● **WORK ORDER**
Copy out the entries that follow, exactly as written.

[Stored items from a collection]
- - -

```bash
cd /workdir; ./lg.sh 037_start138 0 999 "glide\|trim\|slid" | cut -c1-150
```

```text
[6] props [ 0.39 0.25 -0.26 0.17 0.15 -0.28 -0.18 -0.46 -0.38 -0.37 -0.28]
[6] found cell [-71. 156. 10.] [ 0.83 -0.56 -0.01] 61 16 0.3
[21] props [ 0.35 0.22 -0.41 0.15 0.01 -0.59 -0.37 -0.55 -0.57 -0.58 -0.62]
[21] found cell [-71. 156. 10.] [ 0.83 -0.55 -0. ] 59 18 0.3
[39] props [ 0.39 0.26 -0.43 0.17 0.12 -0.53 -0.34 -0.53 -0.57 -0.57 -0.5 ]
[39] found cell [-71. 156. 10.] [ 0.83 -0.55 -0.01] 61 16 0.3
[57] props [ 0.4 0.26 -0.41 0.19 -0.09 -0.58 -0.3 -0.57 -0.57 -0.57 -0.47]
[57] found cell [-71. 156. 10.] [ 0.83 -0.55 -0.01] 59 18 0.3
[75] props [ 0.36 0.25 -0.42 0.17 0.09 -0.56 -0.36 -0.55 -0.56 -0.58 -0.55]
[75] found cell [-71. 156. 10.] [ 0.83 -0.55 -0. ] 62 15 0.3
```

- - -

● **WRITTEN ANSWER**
```bash
cd /workdir; ./lg.sh 037_start138 0 999 "glide\|trim\|slid" | cut -c1-150
```

```text
[6] props [ 0.39 0.25 -0.26 0.17 0.15 -0.28 -0.18 -0.46 -0.38 -0.37 -0.28]
[6] found cell [-71. 156. 10.] [ 0.83 -0.56 -0.01] 61 16 0.3
[21] props [ 0.35 0.22 -0.41 0.15 0.01 -0.59 -0.37 -0.55 -0.57 -0.58 -0.62]
[21] found cell [-71. 156. 10.] [ 0.83 -0.55 -0. ] 59 18 0.3
[39] props [ 0.39 0.26 -0.43 0.17 0.12 -0.53 -0.34 -0.53 -0.57 -0.57 -0.5 ]
[39] found cell [-71. 156. 10.] [ 0.83 -0.55 -0.01] 61 16 0.3
[57] props [ 0.4 0.26 -0.41 0.19 -0.09 -0.58 -0.3 -0.57 -0.57 -0.57 -0.47]
[57] found cell [-71. 156. 10.] [ 0.83 -0.55 -0.01] 59 18 0.3
[75] props [ 0.36 0.25 -0.42 0.17 0.09 -0.56 -0.36 -0.55 -0.56 -0.58 -0.55]
[75] found cell [-71. 156. 10.] [ 0.83 -0.55 -0. ] 62 15 0.3
```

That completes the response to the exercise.